In stuttering a traumatization also occurs. A young child is constantly seeking the approval of his parents, older siblings, and other members in his close-knit circle to satisfy his feelings for the need to belong. When our speech development lags, our parents kindly try to instruct us and model the right kind of development. No matter that they do it with love, they call attention to our speech. Being anxious sort, we strip away the love and focus on our slow speaking progress. We feel their concern and we, being oversensitive, interpret subconsciously it as a threat  of abandonment and proceed to construct a fear for our safety. Not are we only traumatized we also, as a consequence of making inadequate progress in our speech, start to deprecate ourselves. This self-downing also results in traumatic feelings.

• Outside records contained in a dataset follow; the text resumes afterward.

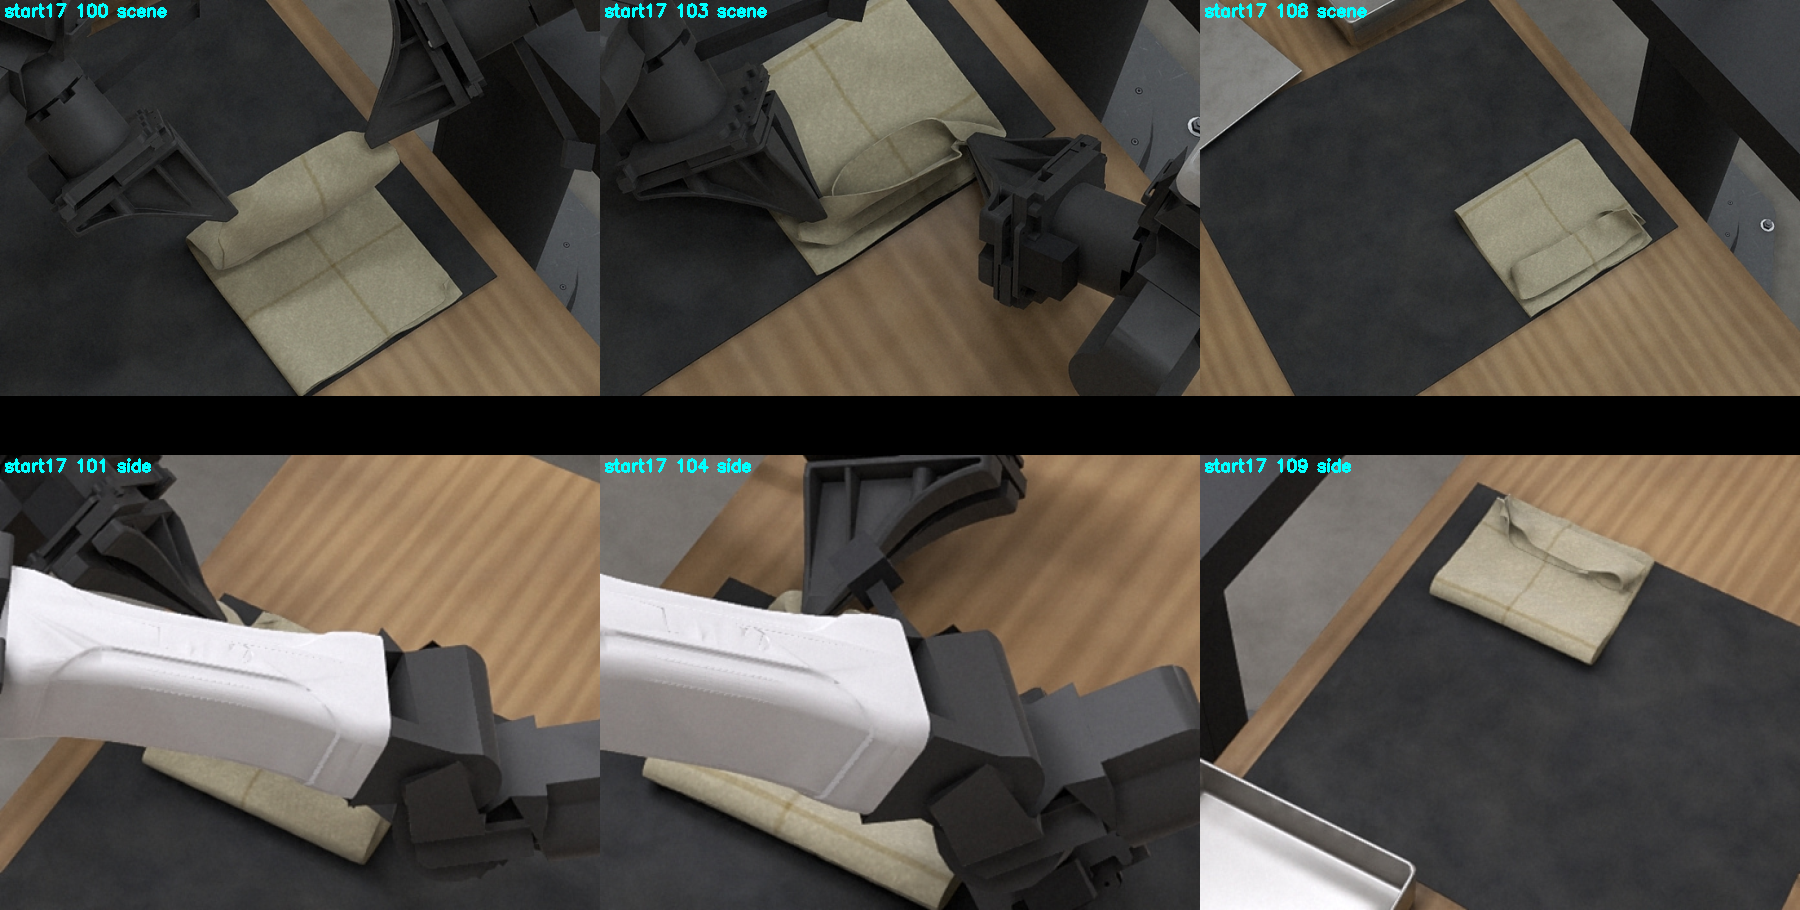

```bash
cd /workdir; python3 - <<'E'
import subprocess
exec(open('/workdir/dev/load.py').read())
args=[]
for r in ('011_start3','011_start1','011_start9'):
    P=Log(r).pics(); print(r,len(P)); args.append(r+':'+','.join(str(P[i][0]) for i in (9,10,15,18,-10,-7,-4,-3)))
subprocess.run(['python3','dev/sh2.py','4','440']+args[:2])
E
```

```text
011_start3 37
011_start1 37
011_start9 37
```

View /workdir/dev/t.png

Our impatience and our low tolerance of frustration often coupled with the concern  and the impatience of our parents intensifies our negative feelings and is soon interpreted as punishment. Speaking situations become dangerous encounters. No matter how minute or severe our deficiency in developing to speak is, we are classically conditioned to fear certain speech situations. This classically conditioned fear is stored in the amygdala. 

What we develop is an unfortunate chain reaction: a) a stressful speaking situation is b) interpreted by the amygdala as a threat to our safety and c) i, the amygdala, overreacts and messes up the fine tuning necessary in Broca area to form fluent speech. The only real hope is to have the executive functions in Pre-Frontal Cortex to take over and calm down the amygdala. This is what is done by working on beliefs as REBT does.